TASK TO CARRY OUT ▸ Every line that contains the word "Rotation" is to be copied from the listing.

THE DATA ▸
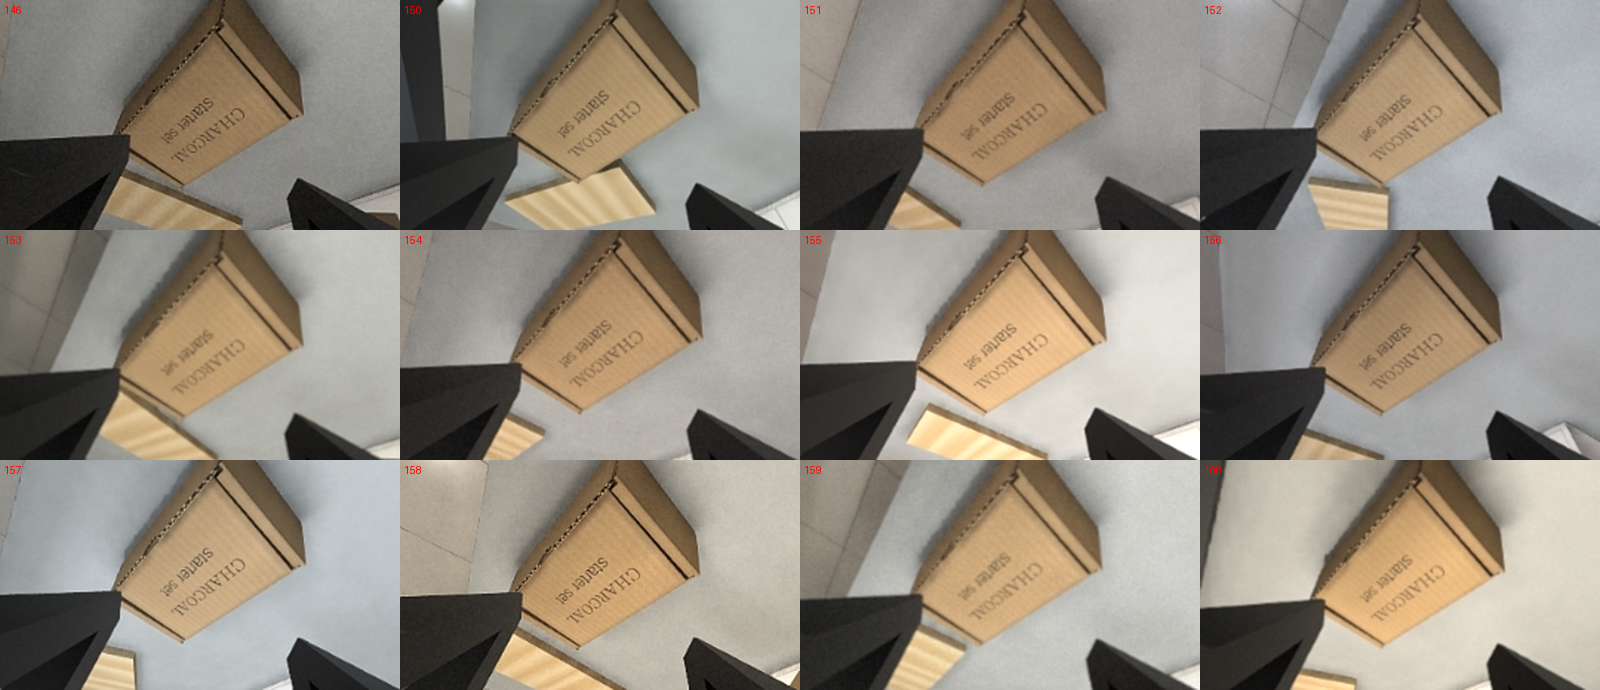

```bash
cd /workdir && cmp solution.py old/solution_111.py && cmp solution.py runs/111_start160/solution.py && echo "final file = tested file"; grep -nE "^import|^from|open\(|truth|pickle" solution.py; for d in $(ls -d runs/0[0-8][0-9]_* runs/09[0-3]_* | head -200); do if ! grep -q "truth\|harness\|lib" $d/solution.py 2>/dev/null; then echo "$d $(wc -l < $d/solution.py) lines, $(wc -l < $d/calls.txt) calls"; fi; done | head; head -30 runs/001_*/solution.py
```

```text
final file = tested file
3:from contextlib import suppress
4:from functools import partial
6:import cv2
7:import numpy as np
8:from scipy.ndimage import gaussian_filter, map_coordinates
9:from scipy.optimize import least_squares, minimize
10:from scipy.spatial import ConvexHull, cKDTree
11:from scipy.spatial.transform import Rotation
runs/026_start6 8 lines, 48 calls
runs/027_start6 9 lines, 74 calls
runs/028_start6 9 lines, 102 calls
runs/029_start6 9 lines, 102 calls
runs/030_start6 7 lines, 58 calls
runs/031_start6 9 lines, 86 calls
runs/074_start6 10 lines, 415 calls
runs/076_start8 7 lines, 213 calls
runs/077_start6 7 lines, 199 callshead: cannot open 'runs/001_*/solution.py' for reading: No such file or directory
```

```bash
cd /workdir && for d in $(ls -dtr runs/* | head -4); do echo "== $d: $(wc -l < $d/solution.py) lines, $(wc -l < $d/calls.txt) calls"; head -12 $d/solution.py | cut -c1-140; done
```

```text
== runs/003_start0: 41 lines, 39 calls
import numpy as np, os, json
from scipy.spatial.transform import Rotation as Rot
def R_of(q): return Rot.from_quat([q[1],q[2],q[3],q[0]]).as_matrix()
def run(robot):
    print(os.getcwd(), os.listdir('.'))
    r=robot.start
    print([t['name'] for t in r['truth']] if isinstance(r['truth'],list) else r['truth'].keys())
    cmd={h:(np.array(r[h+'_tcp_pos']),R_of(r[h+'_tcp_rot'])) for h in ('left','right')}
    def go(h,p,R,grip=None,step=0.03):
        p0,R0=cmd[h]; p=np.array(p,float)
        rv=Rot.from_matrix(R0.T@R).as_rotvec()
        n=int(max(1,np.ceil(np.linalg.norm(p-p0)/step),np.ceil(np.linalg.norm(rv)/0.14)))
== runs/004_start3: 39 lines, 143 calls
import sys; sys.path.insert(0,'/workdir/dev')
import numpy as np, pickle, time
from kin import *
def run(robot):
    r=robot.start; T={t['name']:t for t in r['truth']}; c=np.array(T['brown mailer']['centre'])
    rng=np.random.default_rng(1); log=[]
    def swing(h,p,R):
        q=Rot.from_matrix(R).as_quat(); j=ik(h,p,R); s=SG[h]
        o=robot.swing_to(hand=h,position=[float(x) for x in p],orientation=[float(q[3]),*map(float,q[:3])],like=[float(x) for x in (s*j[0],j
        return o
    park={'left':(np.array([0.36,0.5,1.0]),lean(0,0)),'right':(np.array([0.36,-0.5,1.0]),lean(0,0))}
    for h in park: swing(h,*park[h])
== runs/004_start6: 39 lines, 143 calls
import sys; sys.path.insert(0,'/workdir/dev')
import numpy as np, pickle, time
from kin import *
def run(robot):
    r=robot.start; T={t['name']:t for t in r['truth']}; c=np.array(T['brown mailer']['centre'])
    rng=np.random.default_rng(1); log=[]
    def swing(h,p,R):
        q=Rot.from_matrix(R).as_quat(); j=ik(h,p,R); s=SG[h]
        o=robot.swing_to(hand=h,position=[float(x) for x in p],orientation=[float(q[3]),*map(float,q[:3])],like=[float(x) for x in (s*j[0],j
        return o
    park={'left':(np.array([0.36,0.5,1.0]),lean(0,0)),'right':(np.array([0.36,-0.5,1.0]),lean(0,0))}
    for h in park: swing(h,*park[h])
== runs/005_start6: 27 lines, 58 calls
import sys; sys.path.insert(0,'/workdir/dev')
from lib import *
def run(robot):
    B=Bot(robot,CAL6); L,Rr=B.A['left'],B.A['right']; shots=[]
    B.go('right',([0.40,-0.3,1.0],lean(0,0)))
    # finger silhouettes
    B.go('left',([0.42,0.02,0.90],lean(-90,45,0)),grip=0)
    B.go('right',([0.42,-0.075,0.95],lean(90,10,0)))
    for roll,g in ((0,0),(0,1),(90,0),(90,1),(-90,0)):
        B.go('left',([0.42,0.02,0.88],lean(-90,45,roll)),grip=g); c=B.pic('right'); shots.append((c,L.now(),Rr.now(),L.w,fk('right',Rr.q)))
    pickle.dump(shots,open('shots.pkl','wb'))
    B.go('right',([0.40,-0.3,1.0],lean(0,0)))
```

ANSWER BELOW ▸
11:from scipy.spatial.transform import Rotation
from scipy.spatial.transform import Rotation as Rot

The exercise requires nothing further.